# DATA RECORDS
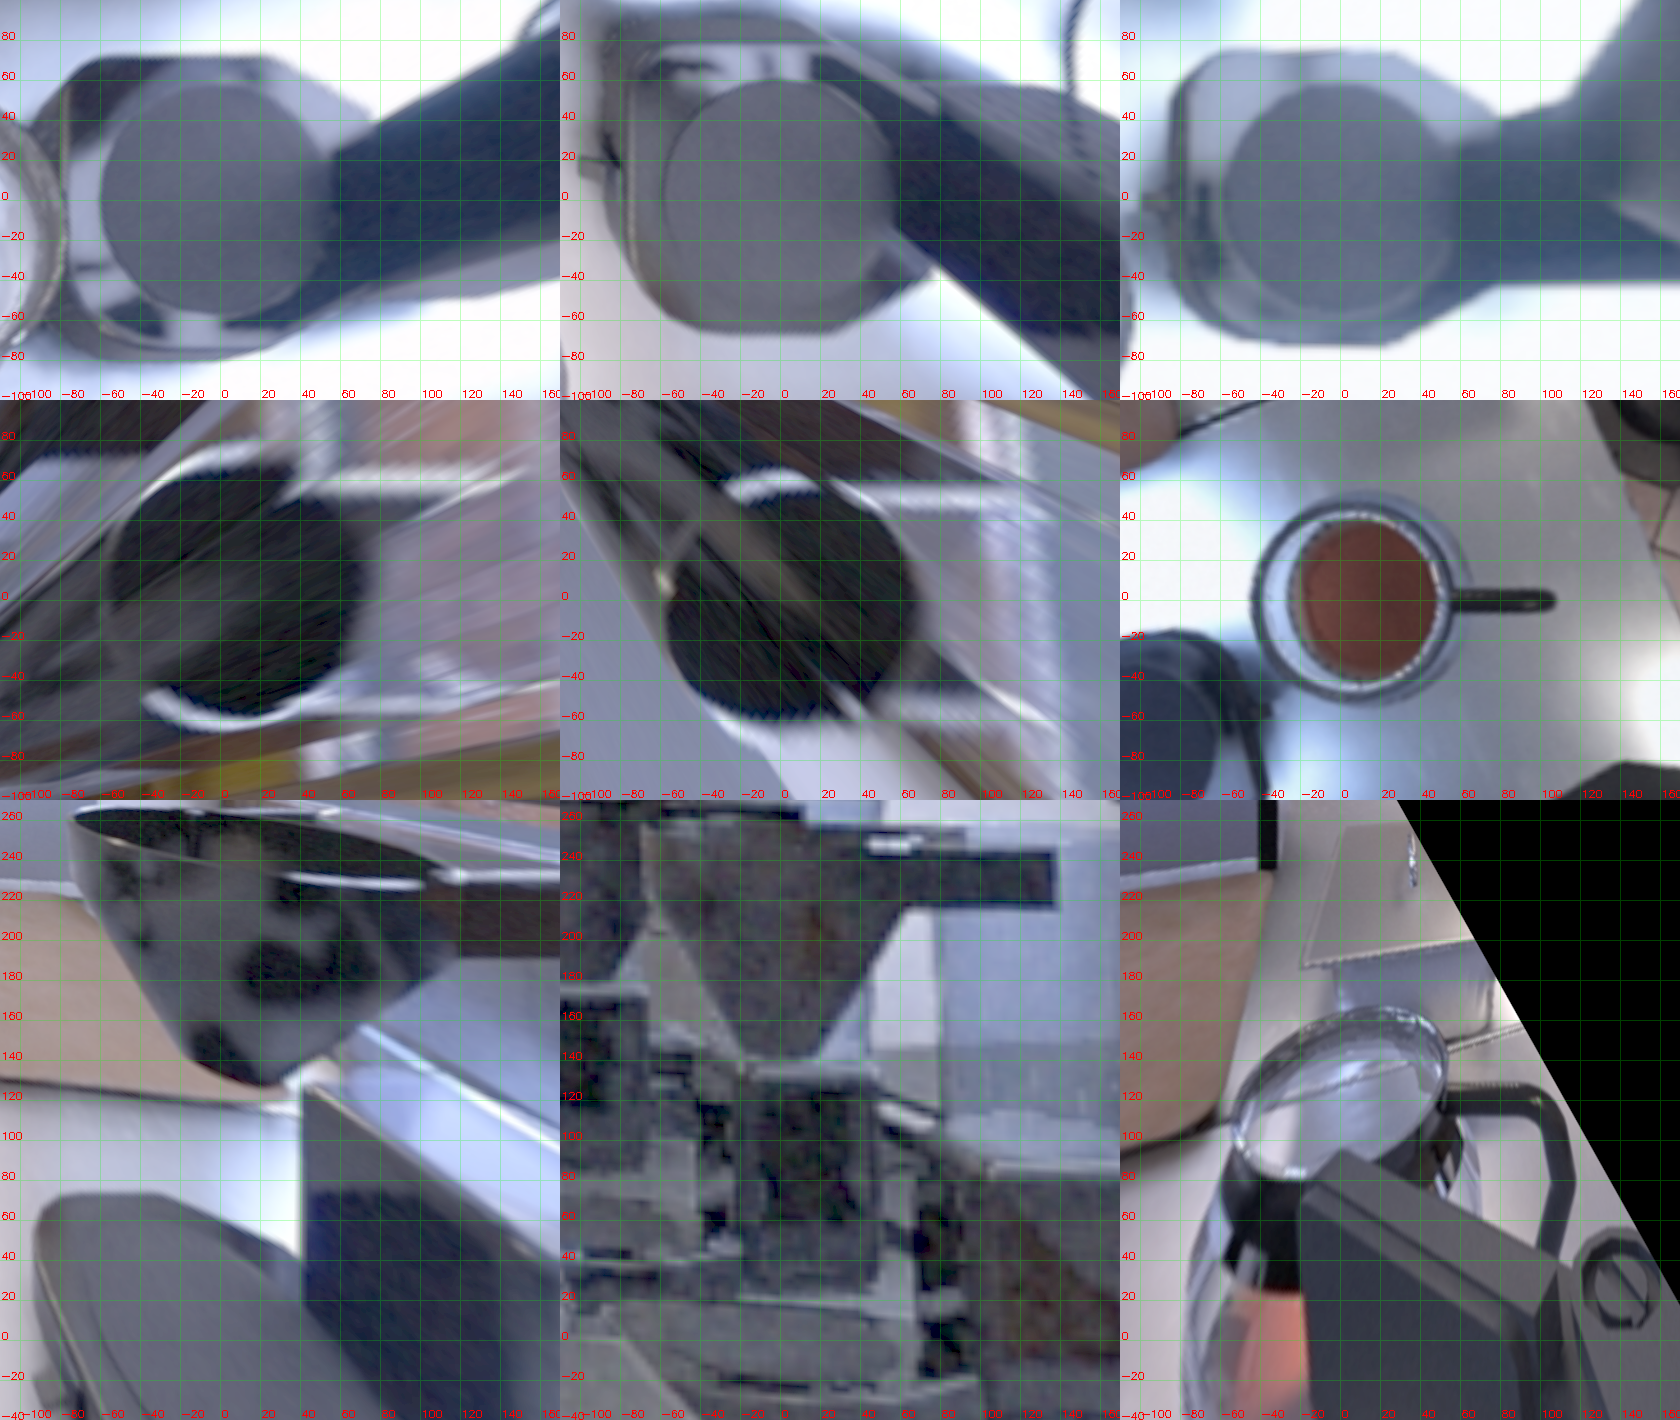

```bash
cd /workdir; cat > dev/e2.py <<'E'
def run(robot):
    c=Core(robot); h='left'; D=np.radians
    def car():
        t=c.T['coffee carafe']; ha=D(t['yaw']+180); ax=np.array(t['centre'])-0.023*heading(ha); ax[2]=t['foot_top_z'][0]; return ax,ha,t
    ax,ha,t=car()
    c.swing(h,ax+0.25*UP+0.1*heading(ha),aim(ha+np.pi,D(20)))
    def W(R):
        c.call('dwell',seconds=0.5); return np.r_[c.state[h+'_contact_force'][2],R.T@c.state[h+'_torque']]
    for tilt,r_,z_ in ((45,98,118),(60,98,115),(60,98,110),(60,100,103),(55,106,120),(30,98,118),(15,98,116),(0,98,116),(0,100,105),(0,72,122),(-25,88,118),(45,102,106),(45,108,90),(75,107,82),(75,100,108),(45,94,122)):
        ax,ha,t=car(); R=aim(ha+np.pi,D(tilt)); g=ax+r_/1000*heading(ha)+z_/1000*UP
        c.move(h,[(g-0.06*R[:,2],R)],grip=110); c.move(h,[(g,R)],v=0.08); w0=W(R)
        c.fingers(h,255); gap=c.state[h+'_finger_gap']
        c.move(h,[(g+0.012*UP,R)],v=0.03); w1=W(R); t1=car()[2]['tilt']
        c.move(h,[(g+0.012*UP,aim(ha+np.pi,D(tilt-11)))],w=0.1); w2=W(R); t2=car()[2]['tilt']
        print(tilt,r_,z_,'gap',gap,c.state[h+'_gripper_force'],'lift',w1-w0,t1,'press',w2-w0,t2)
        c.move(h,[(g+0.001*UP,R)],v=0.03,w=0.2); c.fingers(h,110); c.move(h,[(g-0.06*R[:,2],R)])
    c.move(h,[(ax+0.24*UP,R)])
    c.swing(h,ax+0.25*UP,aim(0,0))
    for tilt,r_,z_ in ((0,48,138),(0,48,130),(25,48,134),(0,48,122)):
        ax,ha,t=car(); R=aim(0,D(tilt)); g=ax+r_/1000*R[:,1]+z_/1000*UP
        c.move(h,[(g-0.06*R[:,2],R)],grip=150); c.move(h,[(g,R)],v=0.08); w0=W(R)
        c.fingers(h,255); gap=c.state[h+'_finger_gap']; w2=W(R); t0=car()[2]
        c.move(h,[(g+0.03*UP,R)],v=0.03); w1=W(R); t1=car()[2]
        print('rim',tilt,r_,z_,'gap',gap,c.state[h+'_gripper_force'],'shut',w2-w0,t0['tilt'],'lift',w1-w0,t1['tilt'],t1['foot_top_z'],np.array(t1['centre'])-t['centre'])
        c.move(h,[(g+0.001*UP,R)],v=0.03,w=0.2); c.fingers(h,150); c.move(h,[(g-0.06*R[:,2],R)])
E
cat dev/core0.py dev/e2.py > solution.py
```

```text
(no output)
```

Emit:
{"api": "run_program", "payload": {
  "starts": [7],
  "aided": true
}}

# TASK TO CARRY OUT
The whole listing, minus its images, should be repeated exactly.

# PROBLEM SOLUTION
```bash
cd /workdir; cat > dev/e2.py <<'E'
def run(robot):
    c=Core(robot); h='left'; D=np.radians
    def car():
        t=c.T['coffee carafe']; ha=D(t['yaw']+180); ax=np.array(t['centre'])-0.023*heading(ha); ax[2]=t['foot_top_z'][0]; return ax,ha,t
    ax,ha,t=car()
    c.swing(h,ax+0.25*UP+0.1*heading(ha),aim(ha+np.pi,D(20)))
    def W(R):
        c.call('dwell',seconds=0.5); return np.r_[c.state[h+'_contact_force'][2],R.T@c.state[h+'_torque']]
    for tilt,r_,z_ in ((45,98,118),(60,98,115),(60,98,110),(60,100,103),(55,106,120),(30,98,118),(15,98,116),(0,98,116),(0,100,105),(0,72,122),(-25,88,118),(45,102,106),(45,108,90),(75,107,82),(75,100,108),(45,94,122)):
        ax,ha,t=car(); R=aim(ha+np.pi,D(tilt)); g=ax+r_/1000*heading(ha)+z_/1000*UP
        c.move(h,[(g-0.06*R[:,2],R)],grip=110); c.move(h,[(g,R)],v=0.08); w0=W(R)
        c.fingers(h,255); gap=c.state[h+'_finger_gap']
        c.move(h,[(g+0.012*UP,R)],v=0.03); w1=W(R); t1=car()[2]['tilt']
        c.move(h,[(g+0.012*UP,aim(ha+np.pi,D(tilt-11)))],w=0.1); w2=W(R); t2=car()[2]['tilt']
        print(tilt,r_,z_,'gap',gap,c.state[h+'_gripper_force'],'lift',w1-w0,t1,'press',w2-w0,t2)
        c.move(h,[(g+0.001*UP,R)],v=0.03,w=0.2); c.fingers(h,110); c.move(h,[(g-0.06*R[:,2],R)])
    c.move(h,[(ax+0.24*UP,R)])
    c.swing(h,ax+0.25*UP,aim(0,0))
    for tilt,r_,z_ in ((0,48,138),(0,48,130),(25,48,134),(0,48,122)):
        ax,ha,t=car(); R=aim(0,D(tilt)); g=ax+r_/1000*R[:,1]+z_/1000*UP
        c.move(h,[(g-0.06*R[:,2],R)],grip=150); c.move(h,[(g,R)],v=0.08); w0=W(R)
        c.fingers(h,255); gap=c.state[h+'_finger_gap']; w2=W(R); t0=car()[2]
        c.move(h,[(g+0.03*UP,R)],v=0.03); w1=W(R); t1=car()[2]
        print('rim',tilt,r_,z_,'gap',gap,c.state[h+'_gripper_force'],'shut',w2-w0,t0['tilt'],'lift',w1-w0,t1['tilt'],t1['foot_top_z'],np.array(t1['centre'])-t['centre'])
        c.move(h,[(g+0.001*UP,R)],v=0.03,w=0.2); c.fingers(h,150); c.move(h,[(g-0.06*R[:,2],R)])
E
cat dev/core0.py dev/e2.py > solution.py
```

```text
(no output)
```

Emit:
{"api": "run_program", "payload": {
  "starts": [7],
  "aided": true
}}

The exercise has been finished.